Cinnamon Roll Sheet Pan Pancakes
Ingredients
2 1/2 c milk
2 1/2 Tbsp apple cider vinegar
1 Tbsp vanilla
3 c flour
1/3 c sugar
2 Tbsp baking powder
3/4 tsp salt
1/4 tsp baking soda
1/2 c coconut cream (the thick part on top of canned coconut milk)
6 Tbsp oil
2/3 c brown sugar
1 Tbsp cinnamon
Prep
Preheat oven to 425. Grease a 18x13 baking sheet or a 13x9 sheet pan; depending on desired thickness.
Directions
In a medium bowl, add the milk, vinegar and vanilla together. Set aside for 10 minutes. To a separate large bowl, whisk together the flour, sugar, baking powder, sale and baking soda. After the milk mixture has sat for 10 minutes, add in the coconut cream and oil. Whisk together well. Add the wet ingredients to the dry ingredients and whisk, scrapping down the sides. Do not overmix.

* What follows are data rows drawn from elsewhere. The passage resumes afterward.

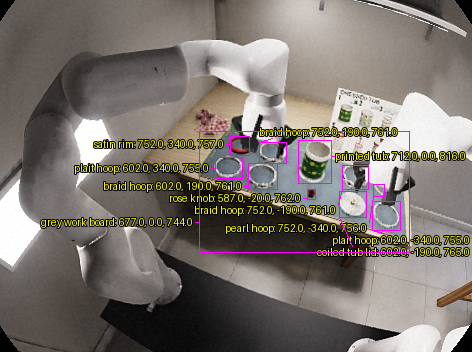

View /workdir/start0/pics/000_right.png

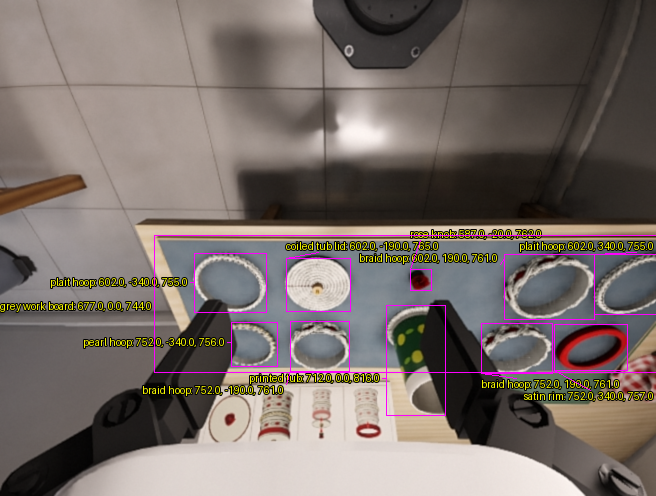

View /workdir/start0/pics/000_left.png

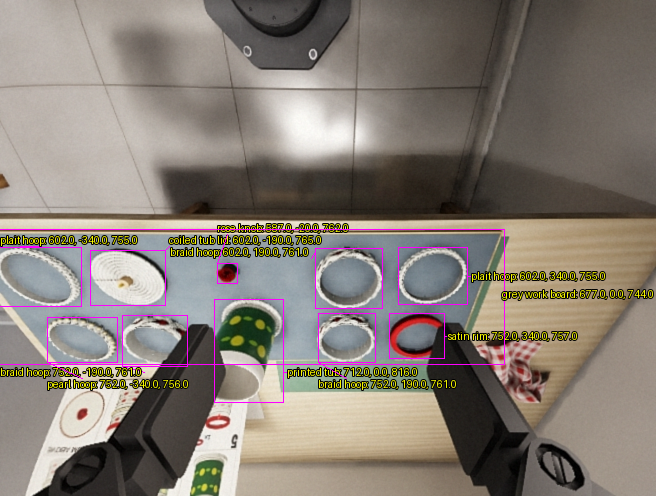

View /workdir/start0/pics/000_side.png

Let mixture sit for at least 5 minutes before pouring. Pour all if your batter and spread evenly. In a small bowl, combine the brown sugar and cinnamon together, Spoonful small amounts across the top of your batter. Use a knife or toothpick to make swirls in the batter. Place in oven and bake for 12-15 minutes.